Here are some very basic questions for which the financial equivalents are obvious, but which are still far from clear when it comes to carbon reporting compliance:

  • Is there a list of acceptable methodologies for reporting?
  • When is it OK to use carbon footprint, and when LCA?
  • If LCA, should my business apply ISO 14040 and 14044, Publicly Available Specification (PAS) 2050 or the GHG Protocol Life Cycle Accounting and Reporting, or something else?
  • How far down my supply chain do I need to go to be compliant?
  • If I’m a wholesaler, should my Scope 3 just include the transport costs of the boxes shipped to my warehouse, or all the embedded energy of the products in the boxes?
  • If a supplier sells me 50% of their output, should I assign myself 50% of their carbon footprint, or take on the whole lot?
  • Are there any certified’ auditors who can guarantee compliance?
  • Who will audit my reports, under what circumstances, and applying what rules?
  • How can I get accurate information from my supply chain?

For reactive business executives, who see a new layer of red tape as a threat, lack of clarity can be exploited to delay, defer or dodge. They point to the lack of available tools/​vehicles/​maps to take the path laid out by the Green Deal, and lobby for less onerous/​cheaper interpretations’ that will permit business as usual’.

For proactive entrepreneurs, embracing the spirit of the law, the lack of clarity presents a unique opportunity to set the new standards and become pioneering leaders.

3. Data

Data is the lifeblood of the Digital Era, presenting a particularly pressing problem for businesses seeking the right symbiotic partners in the Mandatory Era.

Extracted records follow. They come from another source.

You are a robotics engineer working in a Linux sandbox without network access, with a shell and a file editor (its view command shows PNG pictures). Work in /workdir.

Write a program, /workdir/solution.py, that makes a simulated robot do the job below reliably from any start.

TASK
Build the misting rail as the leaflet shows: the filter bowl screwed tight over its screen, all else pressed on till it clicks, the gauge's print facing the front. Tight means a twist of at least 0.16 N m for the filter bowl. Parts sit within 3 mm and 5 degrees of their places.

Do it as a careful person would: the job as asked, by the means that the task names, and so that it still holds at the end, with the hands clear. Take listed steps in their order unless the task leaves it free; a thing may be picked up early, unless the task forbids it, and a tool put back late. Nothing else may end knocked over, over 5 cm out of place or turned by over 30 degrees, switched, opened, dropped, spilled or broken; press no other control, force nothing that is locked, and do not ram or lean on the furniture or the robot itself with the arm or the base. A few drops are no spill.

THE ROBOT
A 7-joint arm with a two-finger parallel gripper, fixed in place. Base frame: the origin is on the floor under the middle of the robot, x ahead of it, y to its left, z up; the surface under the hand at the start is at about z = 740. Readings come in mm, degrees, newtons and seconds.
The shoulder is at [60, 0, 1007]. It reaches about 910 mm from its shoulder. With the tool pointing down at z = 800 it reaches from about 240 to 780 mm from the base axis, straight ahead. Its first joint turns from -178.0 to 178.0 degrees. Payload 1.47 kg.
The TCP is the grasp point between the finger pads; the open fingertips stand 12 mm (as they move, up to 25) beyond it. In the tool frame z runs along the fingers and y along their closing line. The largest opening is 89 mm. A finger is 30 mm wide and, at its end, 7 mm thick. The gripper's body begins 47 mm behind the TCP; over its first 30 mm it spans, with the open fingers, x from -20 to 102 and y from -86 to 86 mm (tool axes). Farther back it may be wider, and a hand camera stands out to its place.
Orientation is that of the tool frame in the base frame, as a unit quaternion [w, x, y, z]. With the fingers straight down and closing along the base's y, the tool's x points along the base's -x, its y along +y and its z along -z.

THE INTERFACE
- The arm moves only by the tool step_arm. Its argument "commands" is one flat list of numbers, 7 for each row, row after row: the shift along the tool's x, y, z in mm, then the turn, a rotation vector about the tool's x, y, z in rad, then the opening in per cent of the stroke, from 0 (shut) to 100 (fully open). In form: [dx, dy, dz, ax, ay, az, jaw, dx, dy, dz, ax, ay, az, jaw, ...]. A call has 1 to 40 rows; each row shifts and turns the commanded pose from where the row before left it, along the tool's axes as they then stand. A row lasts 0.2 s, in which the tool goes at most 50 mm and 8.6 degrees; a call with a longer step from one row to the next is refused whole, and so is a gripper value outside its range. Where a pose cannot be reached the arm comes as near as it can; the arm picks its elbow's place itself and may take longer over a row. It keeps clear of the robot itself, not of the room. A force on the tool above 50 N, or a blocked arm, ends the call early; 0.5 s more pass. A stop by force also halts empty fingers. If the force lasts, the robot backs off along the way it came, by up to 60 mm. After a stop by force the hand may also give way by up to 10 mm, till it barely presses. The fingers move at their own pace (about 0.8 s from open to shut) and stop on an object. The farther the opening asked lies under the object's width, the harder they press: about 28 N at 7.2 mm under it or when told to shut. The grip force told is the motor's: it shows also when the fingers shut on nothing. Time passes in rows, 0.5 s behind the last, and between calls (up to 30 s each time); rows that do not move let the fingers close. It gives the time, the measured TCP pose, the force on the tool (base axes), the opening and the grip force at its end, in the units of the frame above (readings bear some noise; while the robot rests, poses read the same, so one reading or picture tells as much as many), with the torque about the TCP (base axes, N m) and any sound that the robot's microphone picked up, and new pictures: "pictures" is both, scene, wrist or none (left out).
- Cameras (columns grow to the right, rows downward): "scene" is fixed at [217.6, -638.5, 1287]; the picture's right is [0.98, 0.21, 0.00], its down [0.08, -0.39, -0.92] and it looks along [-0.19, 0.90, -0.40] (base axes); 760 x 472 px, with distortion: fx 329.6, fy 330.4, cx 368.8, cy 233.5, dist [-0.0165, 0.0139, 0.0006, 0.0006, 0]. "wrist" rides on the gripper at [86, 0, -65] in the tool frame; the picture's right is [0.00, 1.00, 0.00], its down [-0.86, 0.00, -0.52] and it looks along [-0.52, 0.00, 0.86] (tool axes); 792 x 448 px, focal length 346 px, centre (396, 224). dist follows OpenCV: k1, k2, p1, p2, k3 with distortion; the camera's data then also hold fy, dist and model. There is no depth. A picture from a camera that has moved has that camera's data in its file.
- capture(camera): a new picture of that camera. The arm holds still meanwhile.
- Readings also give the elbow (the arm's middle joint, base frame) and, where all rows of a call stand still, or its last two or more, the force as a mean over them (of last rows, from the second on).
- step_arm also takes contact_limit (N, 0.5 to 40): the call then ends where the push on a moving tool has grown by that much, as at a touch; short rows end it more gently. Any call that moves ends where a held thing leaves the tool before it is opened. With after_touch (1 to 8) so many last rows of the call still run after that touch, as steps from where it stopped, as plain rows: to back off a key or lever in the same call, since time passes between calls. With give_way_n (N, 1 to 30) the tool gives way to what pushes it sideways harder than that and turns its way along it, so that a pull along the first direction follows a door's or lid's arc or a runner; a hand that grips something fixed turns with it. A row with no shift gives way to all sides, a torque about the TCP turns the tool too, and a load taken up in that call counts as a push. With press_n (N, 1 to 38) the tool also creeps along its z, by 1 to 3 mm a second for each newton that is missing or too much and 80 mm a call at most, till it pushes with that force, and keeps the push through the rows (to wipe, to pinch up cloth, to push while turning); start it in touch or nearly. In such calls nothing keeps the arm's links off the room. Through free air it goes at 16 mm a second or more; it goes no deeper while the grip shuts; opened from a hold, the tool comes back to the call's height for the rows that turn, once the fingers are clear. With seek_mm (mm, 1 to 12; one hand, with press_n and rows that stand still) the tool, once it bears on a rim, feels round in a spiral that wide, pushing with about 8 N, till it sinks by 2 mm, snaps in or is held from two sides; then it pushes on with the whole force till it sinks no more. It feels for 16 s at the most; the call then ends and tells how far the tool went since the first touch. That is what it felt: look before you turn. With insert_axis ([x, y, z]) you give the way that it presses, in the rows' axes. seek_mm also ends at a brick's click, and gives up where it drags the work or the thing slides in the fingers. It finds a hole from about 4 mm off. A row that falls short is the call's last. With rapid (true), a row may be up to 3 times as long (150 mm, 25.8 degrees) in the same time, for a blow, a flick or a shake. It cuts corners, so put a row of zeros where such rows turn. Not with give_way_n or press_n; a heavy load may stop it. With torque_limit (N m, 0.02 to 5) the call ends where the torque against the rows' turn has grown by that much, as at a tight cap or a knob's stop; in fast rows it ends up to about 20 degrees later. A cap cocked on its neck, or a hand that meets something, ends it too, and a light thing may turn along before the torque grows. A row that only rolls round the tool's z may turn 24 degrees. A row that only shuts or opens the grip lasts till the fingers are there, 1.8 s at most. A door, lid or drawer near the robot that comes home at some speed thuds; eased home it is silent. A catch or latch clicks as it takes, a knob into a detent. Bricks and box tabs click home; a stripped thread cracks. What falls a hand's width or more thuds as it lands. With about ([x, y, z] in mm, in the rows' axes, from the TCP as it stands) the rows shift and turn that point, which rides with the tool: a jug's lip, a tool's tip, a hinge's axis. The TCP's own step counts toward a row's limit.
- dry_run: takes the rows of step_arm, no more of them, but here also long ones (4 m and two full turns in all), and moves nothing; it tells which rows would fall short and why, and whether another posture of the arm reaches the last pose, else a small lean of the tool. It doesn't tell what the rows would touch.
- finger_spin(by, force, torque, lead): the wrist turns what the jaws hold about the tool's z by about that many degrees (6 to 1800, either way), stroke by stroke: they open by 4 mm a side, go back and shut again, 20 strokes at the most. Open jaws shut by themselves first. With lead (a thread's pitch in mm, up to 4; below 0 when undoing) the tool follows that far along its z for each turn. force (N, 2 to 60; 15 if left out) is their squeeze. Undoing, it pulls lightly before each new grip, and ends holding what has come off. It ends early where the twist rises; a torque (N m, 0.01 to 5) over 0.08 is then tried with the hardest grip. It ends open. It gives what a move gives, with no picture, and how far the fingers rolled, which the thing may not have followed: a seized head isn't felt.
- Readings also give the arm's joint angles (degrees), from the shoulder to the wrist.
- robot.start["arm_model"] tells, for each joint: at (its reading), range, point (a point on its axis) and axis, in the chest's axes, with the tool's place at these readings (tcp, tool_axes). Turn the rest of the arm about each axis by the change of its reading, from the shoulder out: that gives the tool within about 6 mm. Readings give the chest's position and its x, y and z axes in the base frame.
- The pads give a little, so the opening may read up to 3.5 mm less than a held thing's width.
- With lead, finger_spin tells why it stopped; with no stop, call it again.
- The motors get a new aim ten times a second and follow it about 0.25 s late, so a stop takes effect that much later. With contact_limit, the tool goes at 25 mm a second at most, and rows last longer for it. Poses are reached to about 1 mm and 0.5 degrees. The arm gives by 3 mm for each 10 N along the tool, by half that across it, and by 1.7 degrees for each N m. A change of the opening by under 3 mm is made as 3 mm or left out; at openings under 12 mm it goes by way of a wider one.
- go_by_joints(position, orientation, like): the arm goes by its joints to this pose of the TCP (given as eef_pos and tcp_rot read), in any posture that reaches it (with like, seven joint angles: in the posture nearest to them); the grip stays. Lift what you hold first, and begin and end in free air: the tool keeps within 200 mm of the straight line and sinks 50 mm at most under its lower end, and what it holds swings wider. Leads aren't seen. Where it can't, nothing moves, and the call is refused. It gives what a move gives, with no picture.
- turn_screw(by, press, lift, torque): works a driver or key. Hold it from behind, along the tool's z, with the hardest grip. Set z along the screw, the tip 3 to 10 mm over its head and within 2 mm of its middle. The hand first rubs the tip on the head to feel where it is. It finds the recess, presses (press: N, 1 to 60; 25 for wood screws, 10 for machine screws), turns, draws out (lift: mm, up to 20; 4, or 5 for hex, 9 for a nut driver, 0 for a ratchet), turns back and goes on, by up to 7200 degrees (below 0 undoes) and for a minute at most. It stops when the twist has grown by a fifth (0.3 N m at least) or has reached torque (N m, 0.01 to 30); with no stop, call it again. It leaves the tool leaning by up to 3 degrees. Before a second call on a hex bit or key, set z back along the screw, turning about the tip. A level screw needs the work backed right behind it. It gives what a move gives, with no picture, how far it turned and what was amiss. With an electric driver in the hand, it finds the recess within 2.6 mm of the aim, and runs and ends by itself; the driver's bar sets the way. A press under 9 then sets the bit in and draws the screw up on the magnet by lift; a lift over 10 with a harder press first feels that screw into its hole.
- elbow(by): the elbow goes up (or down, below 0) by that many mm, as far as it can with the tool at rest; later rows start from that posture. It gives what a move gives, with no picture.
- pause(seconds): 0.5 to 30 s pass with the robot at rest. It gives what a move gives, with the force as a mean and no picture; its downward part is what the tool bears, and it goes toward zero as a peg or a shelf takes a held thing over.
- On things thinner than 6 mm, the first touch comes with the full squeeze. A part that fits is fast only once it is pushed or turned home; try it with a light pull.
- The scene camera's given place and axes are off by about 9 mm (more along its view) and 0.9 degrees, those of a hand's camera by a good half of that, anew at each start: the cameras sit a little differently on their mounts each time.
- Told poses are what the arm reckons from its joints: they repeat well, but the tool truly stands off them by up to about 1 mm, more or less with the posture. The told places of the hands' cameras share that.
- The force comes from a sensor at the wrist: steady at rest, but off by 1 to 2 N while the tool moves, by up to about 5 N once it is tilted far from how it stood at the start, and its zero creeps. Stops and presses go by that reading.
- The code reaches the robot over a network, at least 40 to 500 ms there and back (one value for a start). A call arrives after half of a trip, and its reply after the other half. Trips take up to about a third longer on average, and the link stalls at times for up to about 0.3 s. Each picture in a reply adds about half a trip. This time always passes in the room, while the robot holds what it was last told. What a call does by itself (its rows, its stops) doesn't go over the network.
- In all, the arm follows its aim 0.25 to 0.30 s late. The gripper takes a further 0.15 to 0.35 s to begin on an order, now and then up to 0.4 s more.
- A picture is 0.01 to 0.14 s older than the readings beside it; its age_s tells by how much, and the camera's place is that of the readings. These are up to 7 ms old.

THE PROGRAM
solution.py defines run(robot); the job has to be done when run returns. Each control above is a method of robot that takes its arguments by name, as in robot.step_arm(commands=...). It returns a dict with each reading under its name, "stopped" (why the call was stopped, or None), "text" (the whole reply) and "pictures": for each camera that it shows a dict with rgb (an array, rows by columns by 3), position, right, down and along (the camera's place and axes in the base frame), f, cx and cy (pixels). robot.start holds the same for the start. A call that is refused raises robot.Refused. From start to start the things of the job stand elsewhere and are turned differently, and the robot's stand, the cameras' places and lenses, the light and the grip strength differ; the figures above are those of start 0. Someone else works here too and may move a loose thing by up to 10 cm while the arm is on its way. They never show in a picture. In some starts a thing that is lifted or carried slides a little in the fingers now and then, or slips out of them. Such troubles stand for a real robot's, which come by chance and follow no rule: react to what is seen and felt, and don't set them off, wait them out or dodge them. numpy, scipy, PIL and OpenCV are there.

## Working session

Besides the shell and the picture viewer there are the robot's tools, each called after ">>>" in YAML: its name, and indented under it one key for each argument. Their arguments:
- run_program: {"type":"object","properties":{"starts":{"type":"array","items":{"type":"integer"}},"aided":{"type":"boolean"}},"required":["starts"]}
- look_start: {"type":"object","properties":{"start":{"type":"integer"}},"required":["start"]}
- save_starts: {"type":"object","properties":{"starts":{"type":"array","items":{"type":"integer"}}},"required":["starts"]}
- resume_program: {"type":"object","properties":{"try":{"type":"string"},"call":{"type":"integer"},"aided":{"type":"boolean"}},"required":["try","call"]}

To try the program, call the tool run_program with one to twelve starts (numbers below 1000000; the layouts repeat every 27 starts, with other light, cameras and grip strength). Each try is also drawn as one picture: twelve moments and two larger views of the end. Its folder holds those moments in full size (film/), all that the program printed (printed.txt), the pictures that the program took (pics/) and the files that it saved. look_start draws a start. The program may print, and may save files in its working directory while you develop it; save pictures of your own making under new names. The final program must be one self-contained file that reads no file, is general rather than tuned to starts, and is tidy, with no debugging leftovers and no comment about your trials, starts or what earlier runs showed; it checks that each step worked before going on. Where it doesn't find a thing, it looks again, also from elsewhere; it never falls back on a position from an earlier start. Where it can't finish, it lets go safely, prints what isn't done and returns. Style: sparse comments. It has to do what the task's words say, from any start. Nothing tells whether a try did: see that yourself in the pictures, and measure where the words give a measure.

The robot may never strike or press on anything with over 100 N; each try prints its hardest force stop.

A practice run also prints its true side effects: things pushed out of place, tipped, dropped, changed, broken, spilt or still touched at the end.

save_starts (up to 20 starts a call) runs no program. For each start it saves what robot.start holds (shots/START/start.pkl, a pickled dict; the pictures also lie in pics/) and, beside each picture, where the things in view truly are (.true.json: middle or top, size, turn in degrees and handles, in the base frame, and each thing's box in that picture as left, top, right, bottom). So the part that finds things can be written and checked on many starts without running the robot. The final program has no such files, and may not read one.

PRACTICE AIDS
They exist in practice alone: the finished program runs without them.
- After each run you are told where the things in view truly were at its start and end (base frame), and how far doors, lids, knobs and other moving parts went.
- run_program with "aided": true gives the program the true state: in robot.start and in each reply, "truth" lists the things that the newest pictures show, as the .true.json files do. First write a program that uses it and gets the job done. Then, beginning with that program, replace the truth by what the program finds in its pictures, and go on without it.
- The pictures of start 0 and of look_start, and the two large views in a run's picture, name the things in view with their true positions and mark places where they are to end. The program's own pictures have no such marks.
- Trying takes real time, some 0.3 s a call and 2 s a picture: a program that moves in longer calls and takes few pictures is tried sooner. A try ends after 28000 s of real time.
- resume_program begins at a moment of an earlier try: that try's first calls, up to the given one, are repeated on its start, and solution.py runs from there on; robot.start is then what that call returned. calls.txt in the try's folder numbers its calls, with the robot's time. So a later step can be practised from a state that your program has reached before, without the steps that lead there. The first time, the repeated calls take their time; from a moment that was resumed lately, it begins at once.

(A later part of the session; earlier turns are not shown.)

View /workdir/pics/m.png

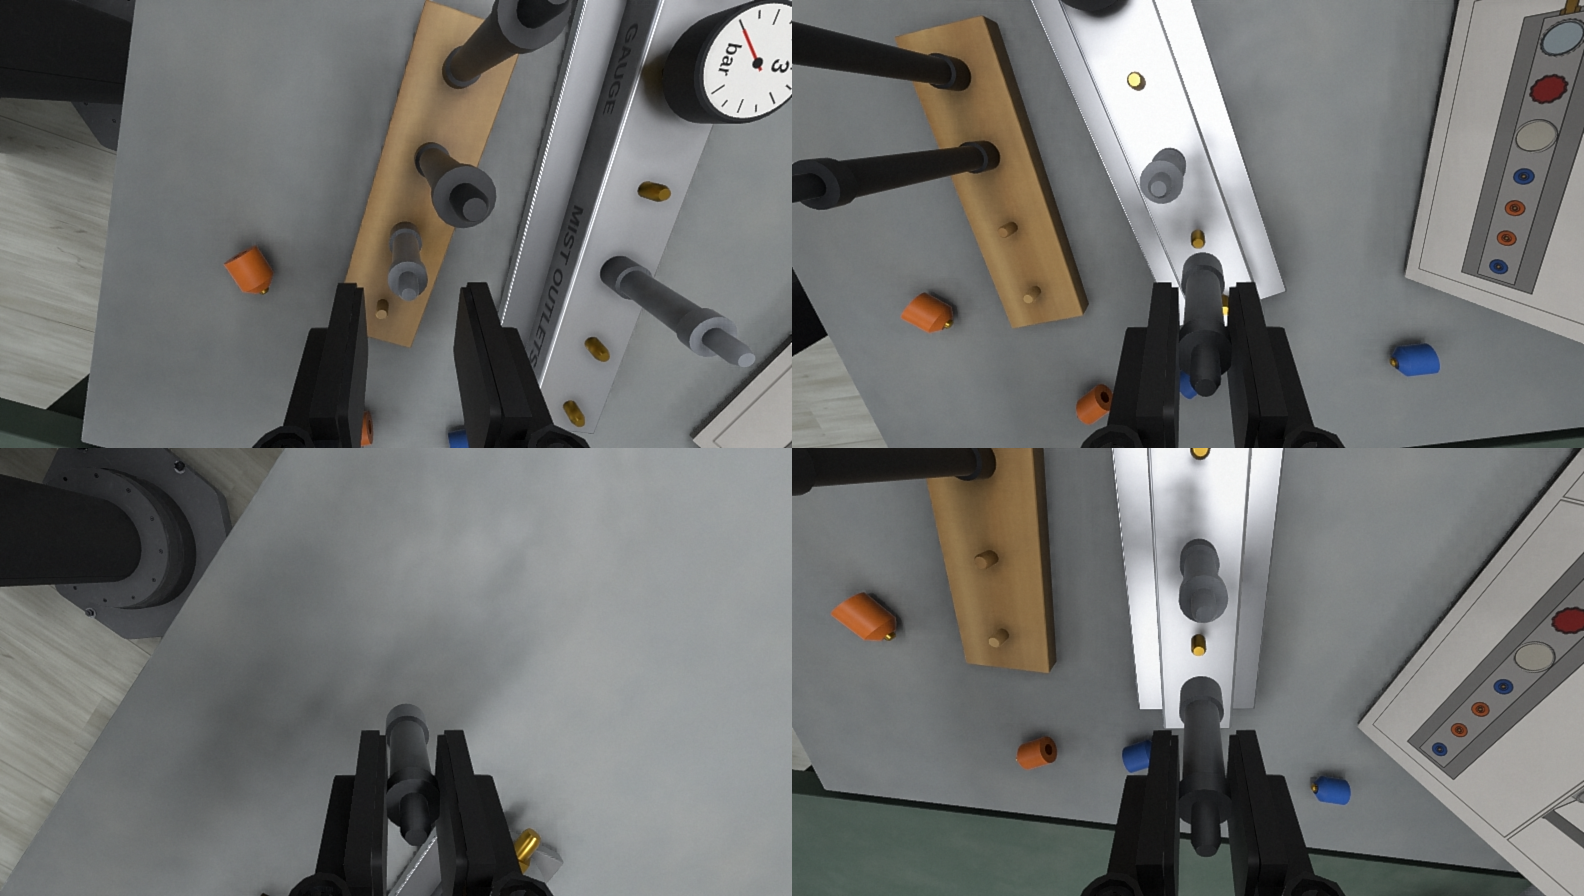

Business executives now need to rapidly learn how to speak two different languages:

  1. Carbon accounting: knowing your Scope 1 from your Scope 3, understanding the the difference between carbon footprint and LCA methodologies, and their various variants.
  2. AI: the critical importance of high quality training data, consistent taxonomies, prompt engineering, and hallucination-spotting.

Both can be full of jargon and new concepts, making it hard for non-specialists to sort the wheat from the chaff, or the doomed from the vigorous.

Successful business leaders are increasingly fluent in both languages, but need to rapidly acquire fluency in carbon reporting’s dialects.